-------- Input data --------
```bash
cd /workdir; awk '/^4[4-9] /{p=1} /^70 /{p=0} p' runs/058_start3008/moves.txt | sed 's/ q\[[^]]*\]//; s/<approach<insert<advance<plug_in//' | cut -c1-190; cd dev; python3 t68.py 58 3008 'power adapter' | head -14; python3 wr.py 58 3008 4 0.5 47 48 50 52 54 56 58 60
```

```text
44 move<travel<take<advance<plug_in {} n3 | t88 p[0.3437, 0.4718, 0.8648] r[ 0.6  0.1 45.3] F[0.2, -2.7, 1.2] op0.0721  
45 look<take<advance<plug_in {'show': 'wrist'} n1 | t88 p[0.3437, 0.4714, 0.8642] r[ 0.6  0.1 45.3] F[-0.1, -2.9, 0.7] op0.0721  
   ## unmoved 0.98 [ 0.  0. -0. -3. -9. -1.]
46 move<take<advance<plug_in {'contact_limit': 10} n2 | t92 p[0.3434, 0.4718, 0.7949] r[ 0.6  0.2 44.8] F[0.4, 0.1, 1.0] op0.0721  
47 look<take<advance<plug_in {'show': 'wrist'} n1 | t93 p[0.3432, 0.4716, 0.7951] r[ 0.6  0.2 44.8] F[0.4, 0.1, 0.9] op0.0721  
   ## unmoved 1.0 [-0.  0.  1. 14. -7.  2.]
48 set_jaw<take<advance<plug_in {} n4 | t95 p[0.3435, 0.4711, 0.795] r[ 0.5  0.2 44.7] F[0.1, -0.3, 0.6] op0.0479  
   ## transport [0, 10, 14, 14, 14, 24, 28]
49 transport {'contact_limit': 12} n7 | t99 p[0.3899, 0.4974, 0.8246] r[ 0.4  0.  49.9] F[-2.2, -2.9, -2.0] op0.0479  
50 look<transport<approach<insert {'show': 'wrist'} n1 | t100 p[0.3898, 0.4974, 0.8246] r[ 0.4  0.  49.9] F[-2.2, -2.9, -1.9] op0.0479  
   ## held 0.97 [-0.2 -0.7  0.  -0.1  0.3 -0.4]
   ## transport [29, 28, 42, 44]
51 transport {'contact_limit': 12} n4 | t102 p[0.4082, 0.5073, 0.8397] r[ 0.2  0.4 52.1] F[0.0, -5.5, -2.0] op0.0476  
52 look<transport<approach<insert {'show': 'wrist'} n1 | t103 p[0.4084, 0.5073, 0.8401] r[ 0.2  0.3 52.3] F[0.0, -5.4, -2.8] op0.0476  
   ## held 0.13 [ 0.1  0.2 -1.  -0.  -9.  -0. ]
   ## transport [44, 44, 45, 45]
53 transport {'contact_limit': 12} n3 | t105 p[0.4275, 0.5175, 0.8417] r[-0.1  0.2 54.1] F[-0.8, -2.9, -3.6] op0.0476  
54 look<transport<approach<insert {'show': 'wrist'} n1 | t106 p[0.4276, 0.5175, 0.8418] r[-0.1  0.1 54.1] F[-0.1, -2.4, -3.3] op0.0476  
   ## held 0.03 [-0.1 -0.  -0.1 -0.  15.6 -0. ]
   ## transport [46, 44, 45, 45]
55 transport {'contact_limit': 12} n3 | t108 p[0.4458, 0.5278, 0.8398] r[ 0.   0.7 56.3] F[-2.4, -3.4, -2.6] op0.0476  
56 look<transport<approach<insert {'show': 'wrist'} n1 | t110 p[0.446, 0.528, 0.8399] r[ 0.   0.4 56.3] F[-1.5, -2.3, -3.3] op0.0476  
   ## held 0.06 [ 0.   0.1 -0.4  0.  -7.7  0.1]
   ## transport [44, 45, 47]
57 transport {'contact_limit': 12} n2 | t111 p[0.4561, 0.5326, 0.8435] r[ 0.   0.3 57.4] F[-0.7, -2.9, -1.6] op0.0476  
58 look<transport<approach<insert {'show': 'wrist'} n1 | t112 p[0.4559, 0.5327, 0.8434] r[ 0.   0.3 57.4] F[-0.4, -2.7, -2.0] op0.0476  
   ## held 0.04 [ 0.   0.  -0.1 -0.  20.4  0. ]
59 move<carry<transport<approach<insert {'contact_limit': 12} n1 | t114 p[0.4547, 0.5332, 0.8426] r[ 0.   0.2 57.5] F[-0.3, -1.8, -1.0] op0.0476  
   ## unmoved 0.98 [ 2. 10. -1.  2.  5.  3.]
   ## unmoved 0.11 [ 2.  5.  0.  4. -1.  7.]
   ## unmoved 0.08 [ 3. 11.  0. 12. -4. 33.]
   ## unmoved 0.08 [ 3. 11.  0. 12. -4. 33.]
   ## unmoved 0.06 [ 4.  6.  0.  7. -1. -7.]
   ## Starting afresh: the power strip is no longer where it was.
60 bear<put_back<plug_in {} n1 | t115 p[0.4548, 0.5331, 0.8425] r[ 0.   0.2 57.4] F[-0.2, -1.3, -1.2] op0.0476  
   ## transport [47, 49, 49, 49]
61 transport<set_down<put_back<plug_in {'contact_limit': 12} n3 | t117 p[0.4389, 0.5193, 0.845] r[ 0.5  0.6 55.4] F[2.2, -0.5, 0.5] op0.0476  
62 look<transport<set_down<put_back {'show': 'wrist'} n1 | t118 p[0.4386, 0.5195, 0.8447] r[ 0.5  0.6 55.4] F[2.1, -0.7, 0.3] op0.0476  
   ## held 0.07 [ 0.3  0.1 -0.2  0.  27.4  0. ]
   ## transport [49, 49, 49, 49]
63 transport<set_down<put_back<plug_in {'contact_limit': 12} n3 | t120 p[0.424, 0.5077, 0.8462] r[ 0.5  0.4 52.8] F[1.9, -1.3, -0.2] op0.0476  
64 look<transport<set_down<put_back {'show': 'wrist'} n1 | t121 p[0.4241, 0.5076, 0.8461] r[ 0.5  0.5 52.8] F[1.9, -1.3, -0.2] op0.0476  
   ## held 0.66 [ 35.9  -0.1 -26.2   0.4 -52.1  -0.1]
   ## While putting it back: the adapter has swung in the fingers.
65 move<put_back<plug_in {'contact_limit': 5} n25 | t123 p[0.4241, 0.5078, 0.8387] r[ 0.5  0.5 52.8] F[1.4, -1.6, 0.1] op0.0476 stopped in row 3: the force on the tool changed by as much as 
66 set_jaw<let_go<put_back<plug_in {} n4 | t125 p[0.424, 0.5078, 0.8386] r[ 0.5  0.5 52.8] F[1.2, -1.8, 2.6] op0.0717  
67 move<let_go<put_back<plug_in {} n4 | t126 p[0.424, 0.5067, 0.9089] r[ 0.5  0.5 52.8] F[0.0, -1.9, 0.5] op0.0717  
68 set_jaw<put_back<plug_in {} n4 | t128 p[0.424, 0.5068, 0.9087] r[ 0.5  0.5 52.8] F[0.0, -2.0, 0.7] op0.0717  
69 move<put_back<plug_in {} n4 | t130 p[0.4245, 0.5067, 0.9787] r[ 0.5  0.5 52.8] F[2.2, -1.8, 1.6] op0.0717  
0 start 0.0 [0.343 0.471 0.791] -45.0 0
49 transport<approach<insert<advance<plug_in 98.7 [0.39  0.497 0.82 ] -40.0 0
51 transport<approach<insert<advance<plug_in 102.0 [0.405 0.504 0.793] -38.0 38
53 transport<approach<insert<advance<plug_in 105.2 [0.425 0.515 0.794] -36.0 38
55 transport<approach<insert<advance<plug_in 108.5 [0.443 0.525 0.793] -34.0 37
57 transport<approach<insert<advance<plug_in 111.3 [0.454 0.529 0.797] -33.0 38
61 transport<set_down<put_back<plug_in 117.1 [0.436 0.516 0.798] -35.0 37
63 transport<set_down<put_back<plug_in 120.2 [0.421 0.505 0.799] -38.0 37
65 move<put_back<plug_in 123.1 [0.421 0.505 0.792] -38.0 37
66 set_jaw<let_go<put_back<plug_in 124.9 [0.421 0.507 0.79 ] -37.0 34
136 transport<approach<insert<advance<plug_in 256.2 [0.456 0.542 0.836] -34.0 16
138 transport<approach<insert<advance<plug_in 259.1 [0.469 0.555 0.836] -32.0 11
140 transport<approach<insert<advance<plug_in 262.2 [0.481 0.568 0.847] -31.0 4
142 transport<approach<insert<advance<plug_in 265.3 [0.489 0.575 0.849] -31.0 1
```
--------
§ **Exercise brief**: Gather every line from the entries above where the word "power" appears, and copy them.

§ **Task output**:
cd /workdir; awk '/^4[4-9] /{p=1} /^70 /{p=0} p' runs/058_start3008/moves.txt | sed 's/ q\[[^]]*\]//; s/<approach<insert<advance<plug_in//' | cut -c1-190; cd dev; python3 t68.py 58 3008 'power adapter' | head -14; python3 wr.py 58 3008 4 0.5 47 48 50 52 54 56 58 60
   ## Starting afresh: the power strip is no longer where it was.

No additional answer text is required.